Preliminary documentation for Ice 3.7.1 Beta. Do not use in production applications. Refer to the space directory for other releases.

Building on the Clock example, we can create definitions for a world-time server:

Slice
module M
{
    exception GenericError
    {
        string reason;
    }

    struct TimeOfDay
    {
        short hour;         // 0 - 23
        short minute;       // 0 - 59
        short second;       // 0 - 59
    }

    exception BadTimeVal extends GenericError {}

    interface Clock
    {
        idempotent TimeOfDay getTime();
        idempotent void setTime(TimeOfDay time) throws BadTimeVal;
    }

    dictionary<string, Clock*> TimeMap; // Time zone name to clock map

    exception BadZoneName extends GenericError {}

    interface WorldTime
    {
        idempotent void addZone(string zoneName, Clock* zoneClock);
        void removeZone(string zoneName) throws BadZoneName;
        idempotent Clock* findZone(string zoneName) throws BadZoneName;
        idempotent TimeMap listZones();
        idempotent void setZones(TimeMap zones);
    }
}

The WorldTime interface acts as a collection manager for clocks, one for each time zone. In other words, the WorldTime interface manages a collection of pairs. The first member of each pair is a time zone name; the second member of the pair is the clock that provides the time for that zone. The interface contains operations that permit you to add or remove a clock from the map (addZone and removeZone), to search for a particular time zone by name (findZone), and to read or write the entire map (listZones and setZones).

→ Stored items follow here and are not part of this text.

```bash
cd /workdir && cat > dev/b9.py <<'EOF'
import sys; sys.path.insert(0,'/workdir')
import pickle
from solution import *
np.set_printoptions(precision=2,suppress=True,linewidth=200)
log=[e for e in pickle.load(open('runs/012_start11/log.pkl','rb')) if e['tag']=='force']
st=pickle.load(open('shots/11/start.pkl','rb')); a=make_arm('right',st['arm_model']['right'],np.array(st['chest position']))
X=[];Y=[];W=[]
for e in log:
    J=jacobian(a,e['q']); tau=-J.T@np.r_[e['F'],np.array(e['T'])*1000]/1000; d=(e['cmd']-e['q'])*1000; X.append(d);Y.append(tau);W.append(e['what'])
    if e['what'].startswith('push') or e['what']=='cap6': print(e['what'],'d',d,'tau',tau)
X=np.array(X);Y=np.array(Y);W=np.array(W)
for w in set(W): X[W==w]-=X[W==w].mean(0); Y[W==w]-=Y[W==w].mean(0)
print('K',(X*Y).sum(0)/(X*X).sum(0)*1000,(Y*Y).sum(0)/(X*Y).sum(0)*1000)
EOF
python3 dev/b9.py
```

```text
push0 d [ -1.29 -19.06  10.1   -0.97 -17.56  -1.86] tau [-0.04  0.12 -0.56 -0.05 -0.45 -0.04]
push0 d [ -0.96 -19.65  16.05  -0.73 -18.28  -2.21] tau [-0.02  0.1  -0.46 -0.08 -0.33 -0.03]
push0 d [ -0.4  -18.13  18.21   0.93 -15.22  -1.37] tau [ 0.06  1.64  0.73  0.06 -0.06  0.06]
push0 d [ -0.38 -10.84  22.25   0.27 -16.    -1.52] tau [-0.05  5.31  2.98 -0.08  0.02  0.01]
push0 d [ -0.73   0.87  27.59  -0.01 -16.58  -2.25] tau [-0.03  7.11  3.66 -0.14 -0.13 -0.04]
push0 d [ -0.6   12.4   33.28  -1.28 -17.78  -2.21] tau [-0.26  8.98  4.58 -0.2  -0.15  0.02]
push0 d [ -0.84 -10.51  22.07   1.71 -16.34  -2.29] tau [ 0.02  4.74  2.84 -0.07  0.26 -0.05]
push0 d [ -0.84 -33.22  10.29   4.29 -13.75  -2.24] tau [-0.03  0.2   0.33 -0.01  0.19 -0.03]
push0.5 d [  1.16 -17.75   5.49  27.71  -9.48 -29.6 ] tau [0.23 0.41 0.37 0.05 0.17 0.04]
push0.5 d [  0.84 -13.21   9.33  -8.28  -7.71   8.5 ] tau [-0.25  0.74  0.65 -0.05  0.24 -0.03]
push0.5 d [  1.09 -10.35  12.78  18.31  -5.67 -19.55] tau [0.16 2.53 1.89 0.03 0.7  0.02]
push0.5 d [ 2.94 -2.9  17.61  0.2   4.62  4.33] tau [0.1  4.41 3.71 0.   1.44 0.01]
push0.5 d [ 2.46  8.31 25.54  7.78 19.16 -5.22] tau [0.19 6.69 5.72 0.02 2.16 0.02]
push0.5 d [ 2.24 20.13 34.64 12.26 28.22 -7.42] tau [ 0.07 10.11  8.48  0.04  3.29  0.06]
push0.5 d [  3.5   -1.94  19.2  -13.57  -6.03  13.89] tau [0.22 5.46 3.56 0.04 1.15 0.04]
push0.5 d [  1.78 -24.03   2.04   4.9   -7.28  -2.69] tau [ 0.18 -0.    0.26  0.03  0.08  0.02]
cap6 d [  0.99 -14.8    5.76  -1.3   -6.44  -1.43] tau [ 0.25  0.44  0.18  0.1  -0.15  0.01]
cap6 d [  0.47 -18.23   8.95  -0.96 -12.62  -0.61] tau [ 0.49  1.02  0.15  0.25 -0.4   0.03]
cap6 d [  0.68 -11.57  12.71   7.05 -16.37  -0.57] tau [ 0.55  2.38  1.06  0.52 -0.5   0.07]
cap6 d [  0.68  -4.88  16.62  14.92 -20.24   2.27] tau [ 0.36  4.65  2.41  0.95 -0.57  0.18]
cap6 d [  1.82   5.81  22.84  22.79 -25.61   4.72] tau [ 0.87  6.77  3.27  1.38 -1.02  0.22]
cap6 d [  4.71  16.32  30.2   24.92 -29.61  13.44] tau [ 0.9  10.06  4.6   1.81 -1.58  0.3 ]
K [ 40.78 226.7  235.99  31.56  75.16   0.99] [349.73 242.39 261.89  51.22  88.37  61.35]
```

The WorldTime example illustrates an important Slice concept: note that addZone accepts a parameter of type Clock* and findZone returns a parameter of type Clock*. In other words, interfaces are types in their own right and can be passed as parameters. The * operator is known as the proxy operator. Its left-hand argument must be an interface (or class) and its return type is a proxy. A proxy is like a pointer that can denote an object. The semantics of proxies are very much like those of C++ class instance pointers:

  • A proxy can be null.
  • A proxy can dangle (point at an object that is no longer there).
  • Operations dispatched via a proxy use late binding: if the actual run-time type of the object denoted by the proxy is more derived than the proxy's type, the implementation of the most-derived interface will be invoked.

When a client passes a Clock proxy to the addZone operation, the proxy denotes an actual Clock object in a server. The Clock Ice object denoted by that proxy may be implemented in the same server process as the WorldTime interface, or in a different server process. Where the Clock object is physically implemented matters neither to the client nor to the server implementing the WorldTime interface; if either invokes an operation on a particular clock, such as getTime, an RPC call is sent to whatever server implements that particular clock. In other words, a proxy acts as a local "ambassador" for the remote object; invoking an operation on the proxy forwards the invocation to the actual object implementation. If the object implementation is in a different address space, this results in a remote procedure call; if the object implementation is collocated in the same address space, the Ice run time may optimize the invocation.

Note that proxies also act very much like pointers in their sharing semantics: if two clients have a proxy to the same object, a state change made by one client (such as setting the time) will be visible to the other client.

Proxies are strongly typed (at least for statically typed languages, such as C++ and Java). This means that you cannot pass something other than a Clock proxy to the addZone operation; attempts to do so are rejected at compile time.